Gerçekten de bu yazıda çözüm sürecinin “Türkiye’nin ayaklarına vurulan prangayı kıracak ve aynı zamanda sadece topraklarında değil doğal sınırlarında yaşayan Kürtlerle kader birliğinin sağlayacak” şekilde tanımlanması, “Suriye politikasında hatalar yapıldığı” ifadesi iktidar cenahında farklı görüşler var ve onları mı yansıtıyor sorusuna yol açıyor haklı olarak. Daha önemlisi “Türkiye’nin Suriye’nin kuzeyindeki Kürtlerle kurduğu ilişkilerin çözüm süreciyle eş zamanlı olarak çıkmaza girmesi” ifadesi, “Mesut Barzani ve KDP eliyle Suriye Kürtlerini etkisizleştirme hamlesinin başarısızlığı”nın kabul edilmesi, “zaten askeri ve istihbari anlamda Türkiye’nin yapması gerekenin çok ötesine geçtiğini dost düşman herkes kabul ediyor” şeklindeki tespitler, muhtemel alternatif görüşe karine olabilir.

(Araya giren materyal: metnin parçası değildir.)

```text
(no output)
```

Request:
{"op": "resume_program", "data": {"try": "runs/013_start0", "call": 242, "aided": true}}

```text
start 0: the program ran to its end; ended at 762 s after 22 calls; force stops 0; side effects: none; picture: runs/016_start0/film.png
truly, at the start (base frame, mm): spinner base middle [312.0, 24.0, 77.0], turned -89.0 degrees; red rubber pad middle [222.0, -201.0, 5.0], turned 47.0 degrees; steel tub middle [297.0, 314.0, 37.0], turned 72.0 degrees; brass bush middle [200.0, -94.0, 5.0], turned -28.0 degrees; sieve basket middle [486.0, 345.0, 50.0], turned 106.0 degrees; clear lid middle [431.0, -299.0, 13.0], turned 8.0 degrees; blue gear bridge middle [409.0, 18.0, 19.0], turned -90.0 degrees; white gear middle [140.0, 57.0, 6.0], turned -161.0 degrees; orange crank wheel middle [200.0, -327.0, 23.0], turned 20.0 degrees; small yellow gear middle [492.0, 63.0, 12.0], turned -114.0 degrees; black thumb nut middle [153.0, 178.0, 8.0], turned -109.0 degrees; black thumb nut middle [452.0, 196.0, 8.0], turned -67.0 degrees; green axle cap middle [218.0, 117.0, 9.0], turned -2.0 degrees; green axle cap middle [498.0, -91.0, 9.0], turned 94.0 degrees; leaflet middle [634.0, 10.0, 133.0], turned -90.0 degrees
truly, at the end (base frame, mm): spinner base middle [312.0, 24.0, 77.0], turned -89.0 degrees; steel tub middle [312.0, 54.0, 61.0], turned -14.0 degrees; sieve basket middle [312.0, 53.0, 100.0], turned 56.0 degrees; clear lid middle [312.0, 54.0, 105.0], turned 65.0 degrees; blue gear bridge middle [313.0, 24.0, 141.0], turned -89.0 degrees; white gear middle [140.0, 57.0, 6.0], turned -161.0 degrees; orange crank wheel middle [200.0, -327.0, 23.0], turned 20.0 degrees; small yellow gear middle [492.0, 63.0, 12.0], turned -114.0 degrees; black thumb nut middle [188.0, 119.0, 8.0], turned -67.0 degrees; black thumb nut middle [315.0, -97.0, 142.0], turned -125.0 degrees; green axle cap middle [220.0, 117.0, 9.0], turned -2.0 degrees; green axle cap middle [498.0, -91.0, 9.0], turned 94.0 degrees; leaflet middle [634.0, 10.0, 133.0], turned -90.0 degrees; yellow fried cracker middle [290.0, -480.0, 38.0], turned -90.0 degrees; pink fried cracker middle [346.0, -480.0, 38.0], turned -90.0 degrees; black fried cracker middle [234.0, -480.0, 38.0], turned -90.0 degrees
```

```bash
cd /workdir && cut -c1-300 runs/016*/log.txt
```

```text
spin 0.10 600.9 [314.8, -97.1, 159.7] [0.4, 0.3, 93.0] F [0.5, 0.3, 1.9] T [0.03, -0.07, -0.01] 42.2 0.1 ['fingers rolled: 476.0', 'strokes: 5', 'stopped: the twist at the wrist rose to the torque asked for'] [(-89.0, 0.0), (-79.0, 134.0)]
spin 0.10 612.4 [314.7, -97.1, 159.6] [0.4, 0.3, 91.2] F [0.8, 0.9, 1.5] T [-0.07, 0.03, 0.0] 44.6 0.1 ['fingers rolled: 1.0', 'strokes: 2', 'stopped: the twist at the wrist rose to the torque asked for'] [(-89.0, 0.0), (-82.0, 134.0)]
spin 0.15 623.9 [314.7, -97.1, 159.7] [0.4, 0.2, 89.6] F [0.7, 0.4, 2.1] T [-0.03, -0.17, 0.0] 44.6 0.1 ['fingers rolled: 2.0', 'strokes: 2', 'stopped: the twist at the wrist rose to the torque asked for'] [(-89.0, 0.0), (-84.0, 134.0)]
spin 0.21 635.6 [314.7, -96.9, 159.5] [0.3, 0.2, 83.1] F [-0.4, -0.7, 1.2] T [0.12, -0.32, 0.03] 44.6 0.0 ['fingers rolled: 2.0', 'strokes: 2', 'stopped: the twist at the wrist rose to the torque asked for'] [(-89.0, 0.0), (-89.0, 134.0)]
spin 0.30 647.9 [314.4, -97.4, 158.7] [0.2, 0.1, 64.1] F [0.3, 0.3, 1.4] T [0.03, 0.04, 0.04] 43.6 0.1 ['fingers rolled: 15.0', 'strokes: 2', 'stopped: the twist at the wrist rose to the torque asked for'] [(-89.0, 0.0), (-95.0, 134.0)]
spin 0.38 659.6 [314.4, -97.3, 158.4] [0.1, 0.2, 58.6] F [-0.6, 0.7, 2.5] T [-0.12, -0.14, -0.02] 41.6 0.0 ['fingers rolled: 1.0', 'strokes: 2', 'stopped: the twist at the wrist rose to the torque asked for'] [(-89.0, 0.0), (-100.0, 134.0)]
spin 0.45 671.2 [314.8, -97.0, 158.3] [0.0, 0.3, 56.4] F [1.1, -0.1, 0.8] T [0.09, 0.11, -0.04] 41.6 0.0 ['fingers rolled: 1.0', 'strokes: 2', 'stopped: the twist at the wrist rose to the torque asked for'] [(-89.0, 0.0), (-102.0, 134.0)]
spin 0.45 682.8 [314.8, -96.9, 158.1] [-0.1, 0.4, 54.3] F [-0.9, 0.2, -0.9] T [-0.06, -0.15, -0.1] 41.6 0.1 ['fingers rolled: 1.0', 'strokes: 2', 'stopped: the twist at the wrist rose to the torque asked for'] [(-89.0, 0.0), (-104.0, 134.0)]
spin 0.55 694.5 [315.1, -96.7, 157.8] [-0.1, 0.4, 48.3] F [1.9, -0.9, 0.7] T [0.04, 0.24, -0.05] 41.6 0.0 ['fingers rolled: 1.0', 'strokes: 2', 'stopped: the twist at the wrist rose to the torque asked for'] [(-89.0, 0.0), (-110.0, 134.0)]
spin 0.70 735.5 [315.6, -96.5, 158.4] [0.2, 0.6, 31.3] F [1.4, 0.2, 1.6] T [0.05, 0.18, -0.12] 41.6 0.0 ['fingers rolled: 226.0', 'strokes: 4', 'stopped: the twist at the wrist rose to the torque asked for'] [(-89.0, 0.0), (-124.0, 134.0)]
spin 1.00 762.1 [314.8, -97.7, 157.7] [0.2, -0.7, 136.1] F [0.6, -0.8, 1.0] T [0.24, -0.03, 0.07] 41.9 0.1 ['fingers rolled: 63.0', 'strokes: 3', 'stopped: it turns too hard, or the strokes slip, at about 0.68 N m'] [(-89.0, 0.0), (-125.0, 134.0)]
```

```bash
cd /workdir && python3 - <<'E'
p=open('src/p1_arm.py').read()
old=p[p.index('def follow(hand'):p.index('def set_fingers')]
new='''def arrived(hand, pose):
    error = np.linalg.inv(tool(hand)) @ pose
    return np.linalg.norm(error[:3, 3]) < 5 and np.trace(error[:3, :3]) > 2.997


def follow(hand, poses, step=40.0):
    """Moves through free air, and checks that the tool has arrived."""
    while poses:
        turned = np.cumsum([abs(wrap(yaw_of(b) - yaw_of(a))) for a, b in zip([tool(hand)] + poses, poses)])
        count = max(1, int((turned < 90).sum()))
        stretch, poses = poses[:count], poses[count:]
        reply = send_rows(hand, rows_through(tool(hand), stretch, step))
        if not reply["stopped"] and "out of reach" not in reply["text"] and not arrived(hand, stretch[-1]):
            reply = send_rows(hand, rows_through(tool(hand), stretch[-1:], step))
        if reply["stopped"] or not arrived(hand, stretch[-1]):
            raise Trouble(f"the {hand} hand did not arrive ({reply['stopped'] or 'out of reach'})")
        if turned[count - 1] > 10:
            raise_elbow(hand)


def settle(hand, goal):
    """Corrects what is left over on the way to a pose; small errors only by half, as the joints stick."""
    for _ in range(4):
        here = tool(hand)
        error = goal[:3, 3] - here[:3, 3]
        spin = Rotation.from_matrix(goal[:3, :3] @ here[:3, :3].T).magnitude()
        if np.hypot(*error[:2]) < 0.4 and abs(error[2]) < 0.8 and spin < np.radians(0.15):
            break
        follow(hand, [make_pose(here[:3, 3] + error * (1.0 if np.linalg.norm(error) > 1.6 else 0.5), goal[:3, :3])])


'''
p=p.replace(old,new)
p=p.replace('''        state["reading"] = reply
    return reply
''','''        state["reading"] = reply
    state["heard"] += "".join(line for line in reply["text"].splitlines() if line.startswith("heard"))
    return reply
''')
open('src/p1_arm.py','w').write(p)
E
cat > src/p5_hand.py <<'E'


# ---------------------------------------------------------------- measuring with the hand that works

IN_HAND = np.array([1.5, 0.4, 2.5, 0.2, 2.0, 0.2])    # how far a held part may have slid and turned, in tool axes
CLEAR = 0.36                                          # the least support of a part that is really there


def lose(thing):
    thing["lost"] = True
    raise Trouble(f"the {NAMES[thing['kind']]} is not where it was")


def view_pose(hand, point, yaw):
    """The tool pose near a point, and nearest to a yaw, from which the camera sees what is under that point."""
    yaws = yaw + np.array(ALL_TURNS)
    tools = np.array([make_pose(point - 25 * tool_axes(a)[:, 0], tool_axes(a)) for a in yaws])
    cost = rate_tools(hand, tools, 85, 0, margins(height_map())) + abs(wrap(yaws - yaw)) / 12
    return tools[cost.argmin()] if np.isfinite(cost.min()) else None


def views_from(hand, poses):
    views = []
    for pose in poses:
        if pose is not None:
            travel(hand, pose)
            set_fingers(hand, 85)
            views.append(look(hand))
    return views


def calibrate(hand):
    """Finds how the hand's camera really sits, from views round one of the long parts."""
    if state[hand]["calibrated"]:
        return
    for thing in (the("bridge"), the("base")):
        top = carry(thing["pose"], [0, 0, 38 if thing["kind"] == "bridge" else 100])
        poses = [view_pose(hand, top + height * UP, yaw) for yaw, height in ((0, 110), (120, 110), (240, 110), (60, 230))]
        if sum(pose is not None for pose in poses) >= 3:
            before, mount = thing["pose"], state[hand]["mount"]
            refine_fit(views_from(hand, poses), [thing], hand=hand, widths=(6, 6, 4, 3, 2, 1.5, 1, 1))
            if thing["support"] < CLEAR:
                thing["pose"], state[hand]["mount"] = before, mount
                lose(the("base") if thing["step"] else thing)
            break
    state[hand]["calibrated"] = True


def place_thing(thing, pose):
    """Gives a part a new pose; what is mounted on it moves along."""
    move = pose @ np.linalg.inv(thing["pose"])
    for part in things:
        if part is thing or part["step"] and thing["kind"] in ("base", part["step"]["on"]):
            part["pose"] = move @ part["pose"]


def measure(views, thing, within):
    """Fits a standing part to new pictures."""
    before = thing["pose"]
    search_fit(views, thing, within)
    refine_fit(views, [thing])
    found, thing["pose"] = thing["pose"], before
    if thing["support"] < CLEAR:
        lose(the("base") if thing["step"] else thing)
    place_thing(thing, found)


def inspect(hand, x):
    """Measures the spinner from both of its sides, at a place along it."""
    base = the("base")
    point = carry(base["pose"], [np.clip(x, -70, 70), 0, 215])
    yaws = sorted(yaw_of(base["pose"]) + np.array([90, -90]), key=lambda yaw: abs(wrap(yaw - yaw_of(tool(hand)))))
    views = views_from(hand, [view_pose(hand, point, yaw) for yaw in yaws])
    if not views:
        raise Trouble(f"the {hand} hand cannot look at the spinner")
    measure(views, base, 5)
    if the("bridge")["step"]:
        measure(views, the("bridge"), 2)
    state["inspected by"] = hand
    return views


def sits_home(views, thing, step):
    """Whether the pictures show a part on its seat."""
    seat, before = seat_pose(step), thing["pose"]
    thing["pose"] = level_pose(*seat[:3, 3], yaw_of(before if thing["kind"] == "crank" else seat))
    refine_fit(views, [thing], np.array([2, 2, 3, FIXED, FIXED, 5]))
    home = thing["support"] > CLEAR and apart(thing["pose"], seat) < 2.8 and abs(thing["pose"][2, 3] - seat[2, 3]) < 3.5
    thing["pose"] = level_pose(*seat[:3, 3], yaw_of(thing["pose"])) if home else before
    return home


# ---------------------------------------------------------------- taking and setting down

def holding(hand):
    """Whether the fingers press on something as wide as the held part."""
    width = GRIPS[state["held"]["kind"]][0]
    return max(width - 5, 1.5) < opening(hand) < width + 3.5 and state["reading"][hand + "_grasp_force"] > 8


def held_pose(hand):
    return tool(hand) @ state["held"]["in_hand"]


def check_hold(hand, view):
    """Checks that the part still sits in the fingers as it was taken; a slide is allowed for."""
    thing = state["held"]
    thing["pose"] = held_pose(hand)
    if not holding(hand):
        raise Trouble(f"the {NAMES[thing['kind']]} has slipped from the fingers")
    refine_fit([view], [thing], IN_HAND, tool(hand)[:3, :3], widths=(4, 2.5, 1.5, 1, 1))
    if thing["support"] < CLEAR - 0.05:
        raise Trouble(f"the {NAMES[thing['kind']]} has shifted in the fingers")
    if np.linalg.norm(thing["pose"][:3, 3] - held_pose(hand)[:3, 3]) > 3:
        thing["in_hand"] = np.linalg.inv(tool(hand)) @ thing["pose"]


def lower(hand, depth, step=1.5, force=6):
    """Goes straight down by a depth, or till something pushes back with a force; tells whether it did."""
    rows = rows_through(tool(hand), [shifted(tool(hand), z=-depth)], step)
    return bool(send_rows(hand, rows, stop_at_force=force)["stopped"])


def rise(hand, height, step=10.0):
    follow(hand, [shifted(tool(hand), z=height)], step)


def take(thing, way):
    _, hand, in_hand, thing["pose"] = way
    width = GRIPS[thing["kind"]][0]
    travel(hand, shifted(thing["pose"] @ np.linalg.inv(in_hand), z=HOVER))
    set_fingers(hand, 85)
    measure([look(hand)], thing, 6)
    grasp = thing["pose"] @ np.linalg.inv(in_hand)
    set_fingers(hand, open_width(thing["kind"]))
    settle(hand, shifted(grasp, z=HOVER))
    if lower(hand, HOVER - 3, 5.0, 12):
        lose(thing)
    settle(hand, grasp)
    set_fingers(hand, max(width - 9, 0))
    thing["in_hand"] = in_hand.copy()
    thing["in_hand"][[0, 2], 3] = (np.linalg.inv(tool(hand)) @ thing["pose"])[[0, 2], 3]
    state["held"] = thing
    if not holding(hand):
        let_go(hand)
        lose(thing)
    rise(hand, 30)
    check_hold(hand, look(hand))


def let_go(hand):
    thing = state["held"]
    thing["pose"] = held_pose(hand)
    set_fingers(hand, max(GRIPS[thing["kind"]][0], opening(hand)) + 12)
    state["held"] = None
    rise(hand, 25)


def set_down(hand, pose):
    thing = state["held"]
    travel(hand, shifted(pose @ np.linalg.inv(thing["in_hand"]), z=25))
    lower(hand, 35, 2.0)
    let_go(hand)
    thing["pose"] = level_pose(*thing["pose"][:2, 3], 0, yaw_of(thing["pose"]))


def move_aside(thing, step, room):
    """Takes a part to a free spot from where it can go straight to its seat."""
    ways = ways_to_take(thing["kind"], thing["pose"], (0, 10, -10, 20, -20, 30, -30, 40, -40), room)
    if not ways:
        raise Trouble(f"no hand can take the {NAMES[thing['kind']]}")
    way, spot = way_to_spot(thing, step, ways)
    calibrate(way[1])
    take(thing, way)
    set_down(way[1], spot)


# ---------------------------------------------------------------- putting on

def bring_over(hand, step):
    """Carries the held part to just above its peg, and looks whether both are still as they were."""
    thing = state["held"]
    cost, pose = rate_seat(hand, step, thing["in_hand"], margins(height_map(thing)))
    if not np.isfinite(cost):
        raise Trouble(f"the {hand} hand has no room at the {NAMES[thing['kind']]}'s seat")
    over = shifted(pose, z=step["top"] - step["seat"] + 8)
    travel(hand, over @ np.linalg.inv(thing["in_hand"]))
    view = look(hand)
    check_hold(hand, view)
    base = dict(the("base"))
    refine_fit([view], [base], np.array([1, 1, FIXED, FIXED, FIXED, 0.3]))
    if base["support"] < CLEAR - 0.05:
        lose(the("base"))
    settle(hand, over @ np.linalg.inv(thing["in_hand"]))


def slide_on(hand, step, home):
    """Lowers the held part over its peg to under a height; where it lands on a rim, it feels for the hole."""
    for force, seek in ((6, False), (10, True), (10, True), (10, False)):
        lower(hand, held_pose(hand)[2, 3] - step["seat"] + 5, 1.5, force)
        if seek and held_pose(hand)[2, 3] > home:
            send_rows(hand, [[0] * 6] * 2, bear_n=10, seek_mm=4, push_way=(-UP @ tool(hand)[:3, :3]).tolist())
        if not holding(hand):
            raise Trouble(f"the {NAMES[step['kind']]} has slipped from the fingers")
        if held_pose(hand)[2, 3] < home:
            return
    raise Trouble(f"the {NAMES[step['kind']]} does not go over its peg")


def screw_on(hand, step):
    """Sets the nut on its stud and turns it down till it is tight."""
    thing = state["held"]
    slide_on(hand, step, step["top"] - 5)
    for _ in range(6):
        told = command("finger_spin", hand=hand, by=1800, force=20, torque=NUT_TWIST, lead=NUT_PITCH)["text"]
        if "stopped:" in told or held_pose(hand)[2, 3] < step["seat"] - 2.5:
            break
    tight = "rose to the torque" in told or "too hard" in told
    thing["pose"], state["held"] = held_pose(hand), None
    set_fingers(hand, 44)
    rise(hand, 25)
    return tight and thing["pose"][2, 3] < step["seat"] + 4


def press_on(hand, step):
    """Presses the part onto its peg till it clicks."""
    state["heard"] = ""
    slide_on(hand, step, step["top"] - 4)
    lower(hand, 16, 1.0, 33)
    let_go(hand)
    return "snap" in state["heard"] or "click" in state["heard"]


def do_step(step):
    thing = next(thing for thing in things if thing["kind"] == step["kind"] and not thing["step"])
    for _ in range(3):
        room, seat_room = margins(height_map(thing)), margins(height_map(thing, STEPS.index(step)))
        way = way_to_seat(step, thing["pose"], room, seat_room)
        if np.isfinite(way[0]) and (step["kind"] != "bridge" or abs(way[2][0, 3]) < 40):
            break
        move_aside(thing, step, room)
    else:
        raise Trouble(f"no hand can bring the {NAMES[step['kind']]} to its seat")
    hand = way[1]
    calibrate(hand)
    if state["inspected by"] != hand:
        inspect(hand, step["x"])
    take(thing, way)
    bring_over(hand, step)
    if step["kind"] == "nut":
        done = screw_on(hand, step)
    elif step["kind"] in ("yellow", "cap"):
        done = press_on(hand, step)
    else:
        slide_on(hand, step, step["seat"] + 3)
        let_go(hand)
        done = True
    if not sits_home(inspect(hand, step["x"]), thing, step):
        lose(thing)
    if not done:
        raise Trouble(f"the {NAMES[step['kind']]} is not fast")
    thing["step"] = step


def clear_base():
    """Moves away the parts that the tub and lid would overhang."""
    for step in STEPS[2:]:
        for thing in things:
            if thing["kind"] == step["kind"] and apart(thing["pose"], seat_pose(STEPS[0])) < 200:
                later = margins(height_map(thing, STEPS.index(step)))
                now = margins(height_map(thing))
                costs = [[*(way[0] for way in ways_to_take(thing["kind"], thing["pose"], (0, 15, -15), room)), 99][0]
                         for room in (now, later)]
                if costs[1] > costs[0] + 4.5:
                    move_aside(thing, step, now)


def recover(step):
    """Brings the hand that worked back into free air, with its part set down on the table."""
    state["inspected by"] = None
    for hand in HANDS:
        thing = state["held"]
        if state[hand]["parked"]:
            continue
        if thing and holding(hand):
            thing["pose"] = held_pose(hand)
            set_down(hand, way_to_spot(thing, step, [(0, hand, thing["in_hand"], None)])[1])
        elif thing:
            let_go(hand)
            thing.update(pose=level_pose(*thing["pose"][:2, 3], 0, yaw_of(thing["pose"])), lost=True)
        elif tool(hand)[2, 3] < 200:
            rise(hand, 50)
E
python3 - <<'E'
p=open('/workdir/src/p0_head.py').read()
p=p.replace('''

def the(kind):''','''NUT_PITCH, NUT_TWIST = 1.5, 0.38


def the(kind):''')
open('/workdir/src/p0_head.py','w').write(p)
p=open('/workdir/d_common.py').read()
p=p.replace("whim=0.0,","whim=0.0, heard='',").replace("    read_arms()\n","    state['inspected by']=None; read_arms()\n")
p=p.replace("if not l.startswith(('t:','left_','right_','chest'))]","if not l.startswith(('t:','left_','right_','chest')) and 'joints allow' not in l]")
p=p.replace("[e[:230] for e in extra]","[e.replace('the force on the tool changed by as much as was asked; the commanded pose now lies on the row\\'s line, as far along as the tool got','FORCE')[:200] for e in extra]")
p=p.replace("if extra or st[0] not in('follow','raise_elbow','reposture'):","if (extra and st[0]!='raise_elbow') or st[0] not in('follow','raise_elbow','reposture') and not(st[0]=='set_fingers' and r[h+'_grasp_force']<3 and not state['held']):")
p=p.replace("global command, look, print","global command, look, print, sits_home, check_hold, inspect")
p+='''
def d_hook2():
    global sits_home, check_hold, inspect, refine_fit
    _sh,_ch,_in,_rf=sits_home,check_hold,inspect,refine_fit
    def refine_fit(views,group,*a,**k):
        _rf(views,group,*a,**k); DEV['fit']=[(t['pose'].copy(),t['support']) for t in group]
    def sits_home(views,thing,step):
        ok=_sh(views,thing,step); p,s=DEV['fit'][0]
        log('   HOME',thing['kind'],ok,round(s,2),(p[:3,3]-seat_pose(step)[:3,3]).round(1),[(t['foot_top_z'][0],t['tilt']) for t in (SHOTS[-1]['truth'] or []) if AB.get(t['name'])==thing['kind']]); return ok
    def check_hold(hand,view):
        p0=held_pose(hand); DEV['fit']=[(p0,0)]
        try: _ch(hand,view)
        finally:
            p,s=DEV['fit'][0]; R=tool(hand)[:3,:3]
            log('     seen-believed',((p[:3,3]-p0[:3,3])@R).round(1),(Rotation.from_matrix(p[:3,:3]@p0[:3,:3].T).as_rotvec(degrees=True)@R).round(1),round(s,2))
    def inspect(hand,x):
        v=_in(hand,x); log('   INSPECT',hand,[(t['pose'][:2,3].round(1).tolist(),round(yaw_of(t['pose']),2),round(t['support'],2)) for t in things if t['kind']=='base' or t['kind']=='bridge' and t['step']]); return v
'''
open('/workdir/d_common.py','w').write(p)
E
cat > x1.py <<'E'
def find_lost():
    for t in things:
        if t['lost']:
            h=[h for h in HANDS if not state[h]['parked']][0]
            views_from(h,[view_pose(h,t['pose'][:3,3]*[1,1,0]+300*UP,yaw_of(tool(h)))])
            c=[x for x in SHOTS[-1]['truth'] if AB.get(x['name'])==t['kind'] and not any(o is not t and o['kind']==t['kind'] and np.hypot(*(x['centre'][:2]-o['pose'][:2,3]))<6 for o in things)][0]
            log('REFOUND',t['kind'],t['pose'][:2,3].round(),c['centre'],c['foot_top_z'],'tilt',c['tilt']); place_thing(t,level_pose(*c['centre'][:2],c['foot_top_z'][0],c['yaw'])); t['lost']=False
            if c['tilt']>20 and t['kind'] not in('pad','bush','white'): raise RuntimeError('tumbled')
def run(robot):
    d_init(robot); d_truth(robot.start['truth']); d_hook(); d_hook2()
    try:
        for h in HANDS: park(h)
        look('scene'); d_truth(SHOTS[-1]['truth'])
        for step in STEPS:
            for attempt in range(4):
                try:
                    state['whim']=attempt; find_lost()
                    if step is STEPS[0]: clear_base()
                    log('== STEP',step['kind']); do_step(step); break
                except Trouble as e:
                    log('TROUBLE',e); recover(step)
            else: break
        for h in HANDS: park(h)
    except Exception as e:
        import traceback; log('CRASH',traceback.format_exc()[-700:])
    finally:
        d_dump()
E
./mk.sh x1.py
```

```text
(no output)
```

Yine gerçekçi bir şekilde ABD’nin PYD’yi desteklediği, keza “Rusların bize yakın olduğu apaçık bir palavra” diyerek duruma gerçekçi yaklaşmak gerektiği ifadesi de farklı politikalar için başlangıç noktası oluşturabilir.
Ayrıca yazarın son üçlü zirveyi değerlendirdiği dünkü yazısında, nedendir bilinmez “en zoru bunu yazmak” kaydını düşerek “Türkiye için bu dengeleri alt üst edecek olan hamlenin Suriye Kürtlerinin geleceğinde bizim rolümüz nasıl olabilir sorusu üzerine daha fazla kafa yormak olmalı” ifadesi de alternatif yaklaşım gereğinin sadece muhalifler tarafından değil iktidar destekçileri tarafından da hissedildiğini gösteriyor.
Elbette iktidarın açık şekilde önerdiği ve takipçisi olduğu politikalardan farklı olan bu gerçekçi tespit ve alternatiflerin, Türkiye’nin dış politikasında daha etkin olabilmesi, çok farklı kesimler tarafından önerilen ve desteklenen bu politikaların bireysel bir tahmin/öngörü/isteğin ifadesi olarak değil yapıcı bir diyalog ortamında oluşturulması, geliştirilmesi, tutarlı bir şekilde takip edilmesini gerektiriyor.